И вот спустя два десятилетия ко мне в ленинградскую клинику приезжает могучий бородатый человек с мальчиком, говорит, что киренчанин, и… называется Жигановым! Стал расспрашивать. Выяснилось, что он родной брат моего «крестника», а мальчик – его внук.
– Мы, Федор Григорьевич, – говорил он, – когда нас беда коснулась, порешили, что нужно тебя разыскать. Ты нашу фамилию уже спасал, послужи, родимый, еще, просим… С Генкой-то три дня по Ленинграду ходили, пока твою больницу нашли. Да вечером было, не пущают… «Мне, объясняю, доктора Углова…» А они отвечают: «Профессор завтра будет!» Перепугался прямо, нашенский ты, а высоко взобрался, признаешь ли? Но Геннадий совсем у меня сомлел, еле пекает. Стали, однако, дожидаться тебя…
– Что же брат, как он? – спросил я.
– Брат, однако, жил бы поныне. – Жиганов вздохнул. – Да прошлую осень угорел в баньке и решил искупаться, чтобы угарную дурь согнать.
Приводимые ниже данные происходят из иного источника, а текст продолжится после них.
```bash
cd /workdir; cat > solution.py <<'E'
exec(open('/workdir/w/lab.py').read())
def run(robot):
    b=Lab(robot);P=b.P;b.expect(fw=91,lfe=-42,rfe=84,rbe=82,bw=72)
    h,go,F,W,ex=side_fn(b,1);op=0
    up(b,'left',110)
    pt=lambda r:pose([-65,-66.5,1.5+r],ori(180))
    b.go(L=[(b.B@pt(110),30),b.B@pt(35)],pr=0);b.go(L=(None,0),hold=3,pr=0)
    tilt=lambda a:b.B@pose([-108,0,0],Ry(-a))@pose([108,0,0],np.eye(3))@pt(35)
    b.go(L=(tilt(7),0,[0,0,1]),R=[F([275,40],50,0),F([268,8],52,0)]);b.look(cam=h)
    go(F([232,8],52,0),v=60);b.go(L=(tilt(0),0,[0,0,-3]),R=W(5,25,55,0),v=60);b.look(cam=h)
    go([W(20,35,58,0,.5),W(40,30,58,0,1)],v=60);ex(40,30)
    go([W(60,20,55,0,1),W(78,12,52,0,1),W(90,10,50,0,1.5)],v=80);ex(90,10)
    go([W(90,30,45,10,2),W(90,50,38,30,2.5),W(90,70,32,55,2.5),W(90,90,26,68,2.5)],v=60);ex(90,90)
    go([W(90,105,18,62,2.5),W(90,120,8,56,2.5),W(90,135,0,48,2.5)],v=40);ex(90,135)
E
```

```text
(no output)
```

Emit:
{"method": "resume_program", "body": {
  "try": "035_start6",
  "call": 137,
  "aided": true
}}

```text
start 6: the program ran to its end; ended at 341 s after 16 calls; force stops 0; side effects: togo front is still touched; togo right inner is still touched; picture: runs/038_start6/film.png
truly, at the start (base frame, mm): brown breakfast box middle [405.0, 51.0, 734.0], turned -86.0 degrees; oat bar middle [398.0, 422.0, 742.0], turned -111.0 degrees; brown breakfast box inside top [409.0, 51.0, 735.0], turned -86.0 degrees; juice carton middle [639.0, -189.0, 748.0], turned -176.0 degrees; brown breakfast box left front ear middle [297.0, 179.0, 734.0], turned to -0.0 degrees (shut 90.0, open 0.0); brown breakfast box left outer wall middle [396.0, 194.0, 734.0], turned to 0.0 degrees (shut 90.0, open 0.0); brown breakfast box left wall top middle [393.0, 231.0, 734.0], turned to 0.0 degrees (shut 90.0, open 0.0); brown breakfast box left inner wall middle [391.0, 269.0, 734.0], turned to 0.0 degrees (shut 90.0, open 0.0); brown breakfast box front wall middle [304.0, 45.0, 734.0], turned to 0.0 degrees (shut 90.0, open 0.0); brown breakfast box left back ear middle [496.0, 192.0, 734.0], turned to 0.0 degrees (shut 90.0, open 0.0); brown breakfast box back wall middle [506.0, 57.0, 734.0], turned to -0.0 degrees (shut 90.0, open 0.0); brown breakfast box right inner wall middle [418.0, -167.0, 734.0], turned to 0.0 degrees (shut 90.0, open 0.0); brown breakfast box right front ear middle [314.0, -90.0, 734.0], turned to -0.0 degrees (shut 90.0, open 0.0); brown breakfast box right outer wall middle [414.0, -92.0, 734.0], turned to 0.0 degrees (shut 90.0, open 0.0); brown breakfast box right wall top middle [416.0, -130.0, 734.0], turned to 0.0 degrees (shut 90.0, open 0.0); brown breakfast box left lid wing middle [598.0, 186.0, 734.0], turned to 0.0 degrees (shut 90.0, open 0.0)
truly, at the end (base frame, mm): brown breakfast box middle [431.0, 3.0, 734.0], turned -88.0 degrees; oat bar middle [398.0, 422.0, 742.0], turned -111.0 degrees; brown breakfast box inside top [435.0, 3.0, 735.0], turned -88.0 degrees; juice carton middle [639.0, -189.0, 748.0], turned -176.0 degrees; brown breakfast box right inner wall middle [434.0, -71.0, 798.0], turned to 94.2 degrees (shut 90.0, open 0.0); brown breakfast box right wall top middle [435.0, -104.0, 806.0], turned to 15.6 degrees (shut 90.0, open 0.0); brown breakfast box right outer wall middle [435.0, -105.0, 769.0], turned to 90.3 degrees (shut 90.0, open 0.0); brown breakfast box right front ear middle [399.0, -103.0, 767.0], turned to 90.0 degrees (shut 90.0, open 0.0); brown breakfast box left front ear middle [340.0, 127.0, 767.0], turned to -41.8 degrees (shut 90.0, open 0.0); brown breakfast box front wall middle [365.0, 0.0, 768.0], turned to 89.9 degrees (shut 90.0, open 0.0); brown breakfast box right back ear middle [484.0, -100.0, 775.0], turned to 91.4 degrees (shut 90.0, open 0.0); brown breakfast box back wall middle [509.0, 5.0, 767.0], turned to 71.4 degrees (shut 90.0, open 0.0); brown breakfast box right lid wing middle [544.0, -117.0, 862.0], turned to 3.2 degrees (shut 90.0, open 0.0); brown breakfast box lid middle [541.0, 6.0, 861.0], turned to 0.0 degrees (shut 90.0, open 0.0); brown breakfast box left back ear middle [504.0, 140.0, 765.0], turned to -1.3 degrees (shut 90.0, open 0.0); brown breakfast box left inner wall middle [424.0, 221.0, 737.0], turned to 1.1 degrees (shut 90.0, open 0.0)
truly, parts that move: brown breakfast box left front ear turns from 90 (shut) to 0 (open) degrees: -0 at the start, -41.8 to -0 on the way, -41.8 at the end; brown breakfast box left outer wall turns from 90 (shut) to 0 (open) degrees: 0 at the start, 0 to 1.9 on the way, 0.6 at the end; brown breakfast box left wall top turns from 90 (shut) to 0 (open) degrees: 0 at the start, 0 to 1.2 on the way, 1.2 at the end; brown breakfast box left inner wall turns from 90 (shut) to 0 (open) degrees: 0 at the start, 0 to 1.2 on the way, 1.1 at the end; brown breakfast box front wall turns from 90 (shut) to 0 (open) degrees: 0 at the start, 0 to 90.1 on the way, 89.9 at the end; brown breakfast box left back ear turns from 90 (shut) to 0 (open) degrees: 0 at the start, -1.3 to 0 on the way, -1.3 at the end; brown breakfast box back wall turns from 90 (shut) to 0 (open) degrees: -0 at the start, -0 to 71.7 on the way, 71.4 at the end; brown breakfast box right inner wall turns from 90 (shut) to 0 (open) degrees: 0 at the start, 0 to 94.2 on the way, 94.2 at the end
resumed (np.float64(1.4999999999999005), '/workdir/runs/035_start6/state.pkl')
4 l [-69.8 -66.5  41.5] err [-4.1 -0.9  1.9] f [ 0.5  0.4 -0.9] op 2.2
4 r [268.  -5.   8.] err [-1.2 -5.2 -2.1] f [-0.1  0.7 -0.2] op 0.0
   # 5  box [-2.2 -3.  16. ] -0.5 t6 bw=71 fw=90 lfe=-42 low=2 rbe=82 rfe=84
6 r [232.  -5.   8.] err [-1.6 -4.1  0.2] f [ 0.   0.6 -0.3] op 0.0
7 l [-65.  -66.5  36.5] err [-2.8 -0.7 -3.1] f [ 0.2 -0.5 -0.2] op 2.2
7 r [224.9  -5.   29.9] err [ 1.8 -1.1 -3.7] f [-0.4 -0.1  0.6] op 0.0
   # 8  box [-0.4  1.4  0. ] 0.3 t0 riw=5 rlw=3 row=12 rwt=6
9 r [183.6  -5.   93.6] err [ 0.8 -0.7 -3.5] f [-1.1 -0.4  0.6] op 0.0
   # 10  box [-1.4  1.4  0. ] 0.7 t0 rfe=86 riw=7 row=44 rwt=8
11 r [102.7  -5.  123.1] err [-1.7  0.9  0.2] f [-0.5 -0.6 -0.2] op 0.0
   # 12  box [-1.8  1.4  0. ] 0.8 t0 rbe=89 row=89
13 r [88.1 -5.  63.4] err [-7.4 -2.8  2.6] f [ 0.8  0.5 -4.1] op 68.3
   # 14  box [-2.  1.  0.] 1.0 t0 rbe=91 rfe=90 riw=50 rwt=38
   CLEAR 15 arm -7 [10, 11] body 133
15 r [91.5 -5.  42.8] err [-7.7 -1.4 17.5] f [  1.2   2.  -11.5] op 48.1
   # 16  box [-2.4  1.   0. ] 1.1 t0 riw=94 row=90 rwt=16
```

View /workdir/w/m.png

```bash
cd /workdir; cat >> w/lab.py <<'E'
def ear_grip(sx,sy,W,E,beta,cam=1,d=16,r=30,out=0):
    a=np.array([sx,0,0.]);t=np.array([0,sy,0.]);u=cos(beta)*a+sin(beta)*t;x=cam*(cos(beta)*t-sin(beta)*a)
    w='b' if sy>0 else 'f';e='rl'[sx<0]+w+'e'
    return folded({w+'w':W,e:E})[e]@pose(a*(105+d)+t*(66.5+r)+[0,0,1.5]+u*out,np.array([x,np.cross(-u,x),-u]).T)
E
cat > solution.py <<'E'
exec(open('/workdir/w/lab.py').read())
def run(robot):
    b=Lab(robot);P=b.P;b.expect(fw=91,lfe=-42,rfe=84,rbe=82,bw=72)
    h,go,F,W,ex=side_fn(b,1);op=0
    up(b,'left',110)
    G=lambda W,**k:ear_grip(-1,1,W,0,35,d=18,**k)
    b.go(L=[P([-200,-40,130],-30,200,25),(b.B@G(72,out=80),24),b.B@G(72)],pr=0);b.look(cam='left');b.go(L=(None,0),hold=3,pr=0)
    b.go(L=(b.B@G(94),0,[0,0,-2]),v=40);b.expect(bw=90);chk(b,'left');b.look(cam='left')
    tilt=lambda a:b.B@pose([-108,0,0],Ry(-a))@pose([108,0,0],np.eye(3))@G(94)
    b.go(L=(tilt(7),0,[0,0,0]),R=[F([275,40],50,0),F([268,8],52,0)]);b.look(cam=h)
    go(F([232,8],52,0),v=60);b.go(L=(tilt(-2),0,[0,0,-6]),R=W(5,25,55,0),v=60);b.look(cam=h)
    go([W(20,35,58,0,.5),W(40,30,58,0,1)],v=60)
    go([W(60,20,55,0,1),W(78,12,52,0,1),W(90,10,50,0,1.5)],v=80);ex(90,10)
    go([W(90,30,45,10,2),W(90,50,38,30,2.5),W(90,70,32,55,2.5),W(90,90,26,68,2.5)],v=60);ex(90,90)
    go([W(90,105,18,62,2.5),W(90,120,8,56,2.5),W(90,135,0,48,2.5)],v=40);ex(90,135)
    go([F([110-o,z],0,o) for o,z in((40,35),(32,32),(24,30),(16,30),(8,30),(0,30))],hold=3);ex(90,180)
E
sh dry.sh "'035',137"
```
А уже ледок закраины припаял, холодно… Искупался брат и в простуде умер…
Так я узнал про судьбу того памятного мне больного тридцатых годов Жиганова и познакомился с маленьким Геной Жигановым.
Когда я осмотрел Гену, то сразу же подумал об аортальном стенозе. Но подумать – не установить!
– Гену готовьте к пункции левого желудочка, – говорю лечащему врачу. А у мальчика спрашиваю:
– Соскучился по своей Подкаменке?
Мальчик кивает в ответ, говорит тихо:
– Дядь Федь, лечи скорей.
– Скоро, Гена, нельзя. Зато когда вылечишься, вот будешь с обрыва на санках кататься! Я ж знаю, где у вас ребята на санках катаются… Хо-орошее место!
– А мамка отпустит?
– Будешь здоровый – отпустит. Я ей письмо тогда напишу, чтоб отпустила.
– Напиши, дядь Федь!
В глазах у мальчика огоньки нетерпения… Сейчас бы ему туда, в свою Подкаменку, и бегом, как умеют без одышки бегать все остальные подкаменские ребята!
– Федор Григорьевич, – говорит лечащий врач. – Поступил Глебушка, о котором вы запрашивали. Как его обследовать и к какой операции готовить?
Врач зовет нас к постели малыша приблизительно такого же возраста, что Дима и Гена, с синими губами и синими кончиками пальцев.